My Independence Day

3 Jul

Fourth of July. You know what that means. It’s my anniversary. 20th anniversary. Probably the last one too now that soon to be ex has gotten a job.

Twenty years ago I was 25 years old. I had lost my father to cancer 2 years previous. Soon to be ex and I had gotten engaged about 2-1/2 years before. And we had started dating about 2 years before that. But almost as soon as we got engaged, we discovered my dad had cancer. It wasn’t a good time. We were told to put off getting married. And we did. I was a good girl. I did as I was told.

So 2-1/2 years after my father passed away, soon to be ex and I ran off and eloped. It was time. And strangely, it was one of the best times of my life. I ran off and eloped. And didn’t tell anyone. Had an adventure all our own. It was a good time too. I kept a notebook as we drove out east. How much the gas cost in each state. The license plates we saw as we played the license plate game. Things that we thought were interesting. All recorded in a notebook.

Along with all of the information I was able to figure out about getting married on the run. The name of the Justice of the Peace we were going to meet. Inns and hotels we were going to stay in. The routes we’d take. Things to go see and do. And we saw and did them. I was a very good planner. We stayed in Cape Cod several days. Met with a judge in Boston.
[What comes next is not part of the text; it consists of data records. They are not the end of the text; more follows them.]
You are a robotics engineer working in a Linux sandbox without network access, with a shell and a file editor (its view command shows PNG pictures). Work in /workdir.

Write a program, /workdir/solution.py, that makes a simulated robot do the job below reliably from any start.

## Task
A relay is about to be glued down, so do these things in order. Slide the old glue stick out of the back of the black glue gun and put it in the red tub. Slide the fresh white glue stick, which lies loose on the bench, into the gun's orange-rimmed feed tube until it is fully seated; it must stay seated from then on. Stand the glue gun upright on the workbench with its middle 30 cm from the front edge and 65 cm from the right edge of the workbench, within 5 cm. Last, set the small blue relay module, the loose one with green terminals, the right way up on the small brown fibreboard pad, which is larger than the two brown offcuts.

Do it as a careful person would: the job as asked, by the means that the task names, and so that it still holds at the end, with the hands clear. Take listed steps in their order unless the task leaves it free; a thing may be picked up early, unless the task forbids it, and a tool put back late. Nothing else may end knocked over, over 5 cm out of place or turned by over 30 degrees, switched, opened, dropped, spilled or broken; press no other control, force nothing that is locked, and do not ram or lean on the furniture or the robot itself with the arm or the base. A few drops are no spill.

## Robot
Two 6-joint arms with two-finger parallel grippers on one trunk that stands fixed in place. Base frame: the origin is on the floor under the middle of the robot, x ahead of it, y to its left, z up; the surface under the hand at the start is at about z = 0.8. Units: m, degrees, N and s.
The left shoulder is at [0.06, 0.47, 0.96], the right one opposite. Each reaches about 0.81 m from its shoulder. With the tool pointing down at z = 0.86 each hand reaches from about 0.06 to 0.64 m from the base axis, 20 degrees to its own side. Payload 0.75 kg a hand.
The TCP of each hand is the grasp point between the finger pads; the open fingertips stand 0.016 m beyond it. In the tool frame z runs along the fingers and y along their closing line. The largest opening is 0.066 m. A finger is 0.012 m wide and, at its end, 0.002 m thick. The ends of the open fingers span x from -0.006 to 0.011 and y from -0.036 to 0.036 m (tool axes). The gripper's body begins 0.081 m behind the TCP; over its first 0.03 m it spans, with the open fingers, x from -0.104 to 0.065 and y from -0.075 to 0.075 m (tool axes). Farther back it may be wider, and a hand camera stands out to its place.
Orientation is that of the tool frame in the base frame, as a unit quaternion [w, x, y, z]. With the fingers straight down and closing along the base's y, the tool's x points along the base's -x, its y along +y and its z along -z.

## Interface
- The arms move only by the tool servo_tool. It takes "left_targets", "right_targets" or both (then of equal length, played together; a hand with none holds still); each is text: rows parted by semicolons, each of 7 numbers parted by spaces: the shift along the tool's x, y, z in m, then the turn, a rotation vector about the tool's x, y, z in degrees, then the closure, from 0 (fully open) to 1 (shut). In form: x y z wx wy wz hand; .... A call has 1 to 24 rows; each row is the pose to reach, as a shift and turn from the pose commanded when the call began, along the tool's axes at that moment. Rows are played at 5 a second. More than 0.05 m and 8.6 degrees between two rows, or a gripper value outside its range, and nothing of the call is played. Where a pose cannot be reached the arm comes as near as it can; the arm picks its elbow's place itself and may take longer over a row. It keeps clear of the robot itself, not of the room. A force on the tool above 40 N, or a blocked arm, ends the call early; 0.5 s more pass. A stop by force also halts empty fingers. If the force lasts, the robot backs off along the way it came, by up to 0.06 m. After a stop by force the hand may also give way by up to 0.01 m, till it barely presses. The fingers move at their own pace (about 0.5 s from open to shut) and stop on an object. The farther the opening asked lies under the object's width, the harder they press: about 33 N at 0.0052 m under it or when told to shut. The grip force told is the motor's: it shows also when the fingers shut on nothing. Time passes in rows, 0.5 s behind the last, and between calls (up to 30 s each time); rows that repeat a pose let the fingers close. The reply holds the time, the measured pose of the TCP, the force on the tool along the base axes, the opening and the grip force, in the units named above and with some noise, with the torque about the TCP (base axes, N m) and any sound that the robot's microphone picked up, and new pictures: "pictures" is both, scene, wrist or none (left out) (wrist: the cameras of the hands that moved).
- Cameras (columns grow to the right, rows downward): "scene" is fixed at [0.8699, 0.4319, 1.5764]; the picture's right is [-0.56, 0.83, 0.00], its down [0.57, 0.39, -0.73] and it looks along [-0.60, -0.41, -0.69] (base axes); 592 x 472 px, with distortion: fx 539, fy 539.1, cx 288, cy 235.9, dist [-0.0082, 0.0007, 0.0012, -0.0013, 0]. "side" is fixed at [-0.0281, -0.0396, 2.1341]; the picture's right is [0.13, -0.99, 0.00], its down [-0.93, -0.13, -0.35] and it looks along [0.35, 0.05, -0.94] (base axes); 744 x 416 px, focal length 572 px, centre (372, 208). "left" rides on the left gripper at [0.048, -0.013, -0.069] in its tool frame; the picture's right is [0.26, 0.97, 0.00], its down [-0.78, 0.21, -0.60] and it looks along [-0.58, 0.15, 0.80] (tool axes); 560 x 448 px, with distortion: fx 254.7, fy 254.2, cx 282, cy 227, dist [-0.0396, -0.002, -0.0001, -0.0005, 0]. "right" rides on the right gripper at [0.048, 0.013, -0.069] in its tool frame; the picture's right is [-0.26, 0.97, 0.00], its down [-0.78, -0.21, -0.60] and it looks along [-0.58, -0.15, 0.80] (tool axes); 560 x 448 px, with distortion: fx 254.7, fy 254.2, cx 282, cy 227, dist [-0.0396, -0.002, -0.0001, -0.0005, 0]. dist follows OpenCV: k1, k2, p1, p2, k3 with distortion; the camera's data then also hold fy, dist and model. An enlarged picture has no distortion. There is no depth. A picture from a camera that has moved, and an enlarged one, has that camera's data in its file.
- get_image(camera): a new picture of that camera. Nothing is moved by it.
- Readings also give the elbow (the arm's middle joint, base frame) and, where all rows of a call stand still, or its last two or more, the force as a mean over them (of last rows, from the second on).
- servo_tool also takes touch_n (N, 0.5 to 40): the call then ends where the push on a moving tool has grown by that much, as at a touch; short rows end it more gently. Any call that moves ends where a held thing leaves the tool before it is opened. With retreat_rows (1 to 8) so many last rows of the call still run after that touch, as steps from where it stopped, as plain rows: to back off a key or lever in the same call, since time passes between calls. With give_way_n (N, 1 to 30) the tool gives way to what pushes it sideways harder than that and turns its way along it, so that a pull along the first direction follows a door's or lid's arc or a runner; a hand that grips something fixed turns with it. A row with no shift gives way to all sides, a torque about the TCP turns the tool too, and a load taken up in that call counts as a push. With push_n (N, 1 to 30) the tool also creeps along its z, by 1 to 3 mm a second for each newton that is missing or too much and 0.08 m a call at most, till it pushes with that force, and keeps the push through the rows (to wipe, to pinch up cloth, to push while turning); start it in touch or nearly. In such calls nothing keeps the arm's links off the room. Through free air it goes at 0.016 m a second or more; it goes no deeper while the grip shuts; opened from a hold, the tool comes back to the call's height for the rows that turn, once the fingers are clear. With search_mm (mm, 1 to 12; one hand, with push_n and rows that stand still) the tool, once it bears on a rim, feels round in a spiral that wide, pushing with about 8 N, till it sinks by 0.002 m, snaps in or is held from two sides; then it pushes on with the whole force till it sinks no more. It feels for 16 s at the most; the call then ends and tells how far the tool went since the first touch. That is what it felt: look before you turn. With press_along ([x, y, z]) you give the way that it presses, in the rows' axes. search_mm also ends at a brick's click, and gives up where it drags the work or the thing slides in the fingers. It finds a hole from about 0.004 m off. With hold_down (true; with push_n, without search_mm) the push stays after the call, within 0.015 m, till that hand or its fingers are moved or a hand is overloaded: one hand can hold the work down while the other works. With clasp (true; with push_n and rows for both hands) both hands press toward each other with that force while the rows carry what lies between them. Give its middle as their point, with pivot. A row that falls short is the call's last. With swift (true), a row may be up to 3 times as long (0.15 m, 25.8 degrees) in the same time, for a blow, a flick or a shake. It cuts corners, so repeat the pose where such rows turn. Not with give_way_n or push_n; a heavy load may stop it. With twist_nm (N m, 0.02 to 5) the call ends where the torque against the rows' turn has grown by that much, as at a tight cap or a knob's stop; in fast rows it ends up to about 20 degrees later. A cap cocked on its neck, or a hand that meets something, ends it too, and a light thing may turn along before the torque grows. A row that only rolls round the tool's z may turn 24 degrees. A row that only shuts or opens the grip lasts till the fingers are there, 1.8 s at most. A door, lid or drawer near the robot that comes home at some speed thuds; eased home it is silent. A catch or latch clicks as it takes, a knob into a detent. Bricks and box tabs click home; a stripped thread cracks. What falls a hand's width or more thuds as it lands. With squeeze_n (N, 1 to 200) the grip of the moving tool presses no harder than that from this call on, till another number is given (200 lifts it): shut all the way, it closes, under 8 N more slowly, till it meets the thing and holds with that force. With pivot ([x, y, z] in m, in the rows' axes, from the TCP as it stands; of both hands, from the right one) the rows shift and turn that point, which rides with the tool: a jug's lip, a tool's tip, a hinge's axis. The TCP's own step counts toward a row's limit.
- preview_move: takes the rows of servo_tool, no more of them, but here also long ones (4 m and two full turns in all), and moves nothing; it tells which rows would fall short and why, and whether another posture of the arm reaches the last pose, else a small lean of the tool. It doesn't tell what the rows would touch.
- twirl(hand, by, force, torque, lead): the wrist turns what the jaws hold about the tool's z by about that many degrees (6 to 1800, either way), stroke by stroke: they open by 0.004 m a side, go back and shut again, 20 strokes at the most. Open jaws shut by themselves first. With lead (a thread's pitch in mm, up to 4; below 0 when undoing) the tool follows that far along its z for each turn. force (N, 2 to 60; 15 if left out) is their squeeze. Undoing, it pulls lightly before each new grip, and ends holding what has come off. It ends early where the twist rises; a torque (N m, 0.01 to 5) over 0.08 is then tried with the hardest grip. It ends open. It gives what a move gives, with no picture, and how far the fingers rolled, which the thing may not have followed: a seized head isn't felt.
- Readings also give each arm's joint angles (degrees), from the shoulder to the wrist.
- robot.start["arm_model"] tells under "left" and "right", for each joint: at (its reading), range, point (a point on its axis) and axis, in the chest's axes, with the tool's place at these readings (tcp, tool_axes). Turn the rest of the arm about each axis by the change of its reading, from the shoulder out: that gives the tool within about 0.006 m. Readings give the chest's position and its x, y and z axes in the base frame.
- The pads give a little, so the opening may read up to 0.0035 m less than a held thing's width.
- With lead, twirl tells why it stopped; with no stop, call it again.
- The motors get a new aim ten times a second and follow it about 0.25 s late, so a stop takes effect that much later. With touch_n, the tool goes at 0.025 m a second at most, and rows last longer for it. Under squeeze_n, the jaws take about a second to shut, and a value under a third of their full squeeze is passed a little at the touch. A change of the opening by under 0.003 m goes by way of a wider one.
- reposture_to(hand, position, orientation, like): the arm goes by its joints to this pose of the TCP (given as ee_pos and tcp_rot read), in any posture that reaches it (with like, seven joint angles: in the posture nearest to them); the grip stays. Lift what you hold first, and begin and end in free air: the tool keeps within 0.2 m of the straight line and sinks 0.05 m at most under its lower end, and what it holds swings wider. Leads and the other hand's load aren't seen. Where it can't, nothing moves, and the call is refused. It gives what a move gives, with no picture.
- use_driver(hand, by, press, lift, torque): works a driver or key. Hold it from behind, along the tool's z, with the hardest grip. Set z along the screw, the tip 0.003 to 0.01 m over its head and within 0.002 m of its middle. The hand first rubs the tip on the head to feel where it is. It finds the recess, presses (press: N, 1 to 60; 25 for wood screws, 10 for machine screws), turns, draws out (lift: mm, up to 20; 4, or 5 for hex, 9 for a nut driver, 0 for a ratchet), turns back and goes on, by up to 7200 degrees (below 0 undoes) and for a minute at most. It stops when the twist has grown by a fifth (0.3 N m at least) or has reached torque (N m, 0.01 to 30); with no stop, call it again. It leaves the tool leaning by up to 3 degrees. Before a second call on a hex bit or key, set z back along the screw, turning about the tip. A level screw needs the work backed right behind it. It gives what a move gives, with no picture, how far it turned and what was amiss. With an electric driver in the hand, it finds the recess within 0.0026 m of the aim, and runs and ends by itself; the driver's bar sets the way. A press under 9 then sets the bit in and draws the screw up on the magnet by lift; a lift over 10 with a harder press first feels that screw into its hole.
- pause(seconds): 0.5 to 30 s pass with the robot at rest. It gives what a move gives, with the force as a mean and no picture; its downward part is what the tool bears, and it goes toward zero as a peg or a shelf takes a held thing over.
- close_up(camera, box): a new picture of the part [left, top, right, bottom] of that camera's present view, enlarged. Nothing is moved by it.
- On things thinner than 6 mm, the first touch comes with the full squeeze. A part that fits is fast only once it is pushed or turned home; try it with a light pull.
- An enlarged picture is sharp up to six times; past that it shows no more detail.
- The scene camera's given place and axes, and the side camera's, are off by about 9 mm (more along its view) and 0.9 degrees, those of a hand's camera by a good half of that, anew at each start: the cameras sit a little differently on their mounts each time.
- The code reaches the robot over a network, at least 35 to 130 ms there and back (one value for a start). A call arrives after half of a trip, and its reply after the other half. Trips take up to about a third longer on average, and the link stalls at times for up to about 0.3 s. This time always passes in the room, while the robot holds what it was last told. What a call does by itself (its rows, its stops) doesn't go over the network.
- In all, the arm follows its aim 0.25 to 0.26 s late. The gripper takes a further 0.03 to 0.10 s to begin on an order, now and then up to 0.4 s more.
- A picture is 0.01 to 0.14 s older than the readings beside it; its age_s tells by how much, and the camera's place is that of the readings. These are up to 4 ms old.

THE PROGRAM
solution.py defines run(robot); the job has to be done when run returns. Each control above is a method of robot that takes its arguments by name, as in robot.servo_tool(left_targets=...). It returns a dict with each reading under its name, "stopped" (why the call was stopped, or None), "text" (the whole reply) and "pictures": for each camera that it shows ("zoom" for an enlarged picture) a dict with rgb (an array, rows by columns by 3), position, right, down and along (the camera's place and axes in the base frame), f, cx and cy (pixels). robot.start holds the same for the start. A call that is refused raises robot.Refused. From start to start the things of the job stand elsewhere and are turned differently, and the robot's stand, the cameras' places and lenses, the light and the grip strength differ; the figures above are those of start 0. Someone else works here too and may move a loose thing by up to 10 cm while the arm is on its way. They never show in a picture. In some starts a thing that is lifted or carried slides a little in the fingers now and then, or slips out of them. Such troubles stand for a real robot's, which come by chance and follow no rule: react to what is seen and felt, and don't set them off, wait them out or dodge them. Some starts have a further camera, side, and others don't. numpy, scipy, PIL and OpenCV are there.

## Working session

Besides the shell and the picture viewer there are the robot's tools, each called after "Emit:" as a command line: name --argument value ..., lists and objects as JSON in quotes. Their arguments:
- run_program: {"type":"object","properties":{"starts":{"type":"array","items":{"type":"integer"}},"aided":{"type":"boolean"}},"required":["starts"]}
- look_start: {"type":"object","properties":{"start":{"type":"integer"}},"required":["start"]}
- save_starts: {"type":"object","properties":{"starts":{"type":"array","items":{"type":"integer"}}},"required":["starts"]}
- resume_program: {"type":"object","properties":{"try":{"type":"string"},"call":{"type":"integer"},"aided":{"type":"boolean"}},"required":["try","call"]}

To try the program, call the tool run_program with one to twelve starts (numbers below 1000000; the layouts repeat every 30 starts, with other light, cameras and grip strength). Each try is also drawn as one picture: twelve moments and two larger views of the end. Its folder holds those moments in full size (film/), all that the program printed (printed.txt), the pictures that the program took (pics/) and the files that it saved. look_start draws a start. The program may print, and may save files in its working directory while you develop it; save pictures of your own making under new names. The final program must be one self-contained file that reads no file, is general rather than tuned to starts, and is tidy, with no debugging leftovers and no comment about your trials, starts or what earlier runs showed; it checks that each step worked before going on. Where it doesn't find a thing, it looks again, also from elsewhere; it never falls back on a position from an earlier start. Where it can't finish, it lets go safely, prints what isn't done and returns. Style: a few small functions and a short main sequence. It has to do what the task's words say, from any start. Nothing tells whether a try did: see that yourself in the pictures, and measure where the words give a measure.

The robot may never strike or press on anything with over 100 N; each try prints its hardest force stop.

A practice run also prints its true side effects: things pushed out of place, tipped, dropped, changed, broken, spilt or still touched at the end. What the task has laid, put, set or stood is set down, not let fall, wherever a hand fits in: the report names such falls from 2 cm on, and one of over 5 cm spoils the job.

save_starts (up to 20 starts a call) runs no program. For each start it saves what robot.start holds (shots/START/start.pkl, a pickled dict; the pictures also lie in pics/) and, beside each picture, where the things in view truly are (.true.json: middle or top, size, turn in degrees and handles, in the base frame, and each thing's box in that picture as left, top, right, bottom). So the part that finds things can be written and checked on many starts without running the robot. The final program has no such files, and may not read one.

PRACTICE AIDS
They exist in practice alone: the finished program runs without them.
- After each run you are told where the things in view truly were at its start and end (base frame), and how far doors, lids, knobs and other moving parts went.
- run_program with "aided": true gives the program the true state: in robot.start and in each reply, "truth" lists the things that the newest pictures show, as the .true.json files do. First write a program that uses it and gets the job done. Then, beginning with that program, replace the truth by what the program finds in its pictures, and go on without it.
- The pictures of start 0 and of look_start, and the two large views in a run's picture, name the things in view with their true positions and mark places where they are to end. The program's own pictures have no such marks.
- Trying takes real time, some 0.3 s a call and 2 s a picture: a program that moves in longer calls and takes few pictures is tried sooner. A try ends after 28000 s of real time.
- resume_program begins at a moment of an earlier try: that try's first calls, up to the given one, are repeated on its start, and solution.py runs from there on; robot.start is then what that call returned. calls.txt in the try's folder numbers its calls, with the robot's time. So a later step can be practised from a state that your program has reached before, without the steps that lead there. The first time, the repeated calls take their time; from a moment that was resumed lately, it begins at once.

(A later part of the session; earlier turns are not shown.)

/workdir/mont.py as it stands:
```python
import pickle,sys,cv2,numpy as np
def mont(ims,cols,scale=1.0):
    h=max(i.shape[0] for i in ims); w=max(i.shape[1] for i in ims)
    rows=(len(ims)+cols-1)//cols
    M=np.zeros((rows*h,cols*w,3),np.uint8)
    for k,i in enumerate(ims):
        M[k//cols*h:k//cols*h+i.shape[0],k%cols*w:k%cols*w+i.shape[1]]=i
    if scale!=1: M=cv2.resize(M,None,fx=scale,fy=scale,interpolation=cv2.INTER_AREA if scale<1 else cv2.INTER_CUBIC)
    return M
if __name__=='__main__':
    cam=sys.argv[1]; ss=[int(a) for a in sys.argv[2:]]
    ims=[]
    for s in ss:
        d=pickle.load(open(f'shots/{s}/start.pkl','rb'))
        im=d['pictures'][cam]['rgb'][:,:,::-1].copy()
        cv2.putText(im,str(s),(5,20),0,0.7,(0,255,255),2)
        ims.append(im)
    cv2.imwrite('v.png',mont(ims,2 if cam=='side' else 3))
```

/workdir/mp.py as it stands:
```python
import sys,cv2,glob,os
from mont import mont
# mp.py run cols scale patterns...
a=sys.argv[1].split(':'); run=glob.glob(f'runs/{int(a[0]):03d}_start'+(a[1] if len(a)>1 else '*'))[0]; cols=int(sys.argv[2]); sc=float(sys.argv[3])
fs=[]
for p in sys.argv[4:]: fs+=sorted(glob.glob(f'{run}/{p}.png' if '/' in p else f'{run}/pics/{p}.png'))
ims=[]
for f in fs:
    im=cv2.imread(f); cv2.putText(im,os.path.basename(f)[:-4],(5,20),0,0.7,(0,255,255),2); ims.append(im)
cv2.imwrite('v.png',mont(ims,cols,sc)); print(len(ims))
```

Got married in the morning on the 4th of July in the Boston Public Garden. Just him and me and the James T. McDavitt and a couple of joggers passing by.

It was quite an adventure.

It wasn’t met with pleasure at home, by any means. But it was what I felt I had to do at the time. To move on with my life. Even if it wasn’t the good girl thing to do. It was fun too, although I was sad I never got my wedding day. It wasn’t what I had always pictured. I missed trying on the dresses. I would have liked to have done that. I would have loved having my dad walk me down the aisle. I would have liked being the center of attention instead of the behind the scenes girl. At least I thought I would. Who knows really. It is what it is. Or it was what it was.

We had many good times. I don’t regret getting married. I don’t regret the past 20 years. In my mind it was a dichotomy. There was something wrong the entire time, but I had hoped everything would turn out ok anyway. And I worked hard at trying to make everything ok. To make my life turn out the way it was supposed to, or what I thought it was supposed to. And the more I tried, the worse I felt. And the more difficult it became to pretend it was all ok.

I wish him the best. I really do. He truly believed everything would be ok. And for that I am sorry. I just couldn’t continue to struggle holding it all together anymore. I couldn’t do it.

So on this, my 20th wedding anniversary, I count it as my independence day.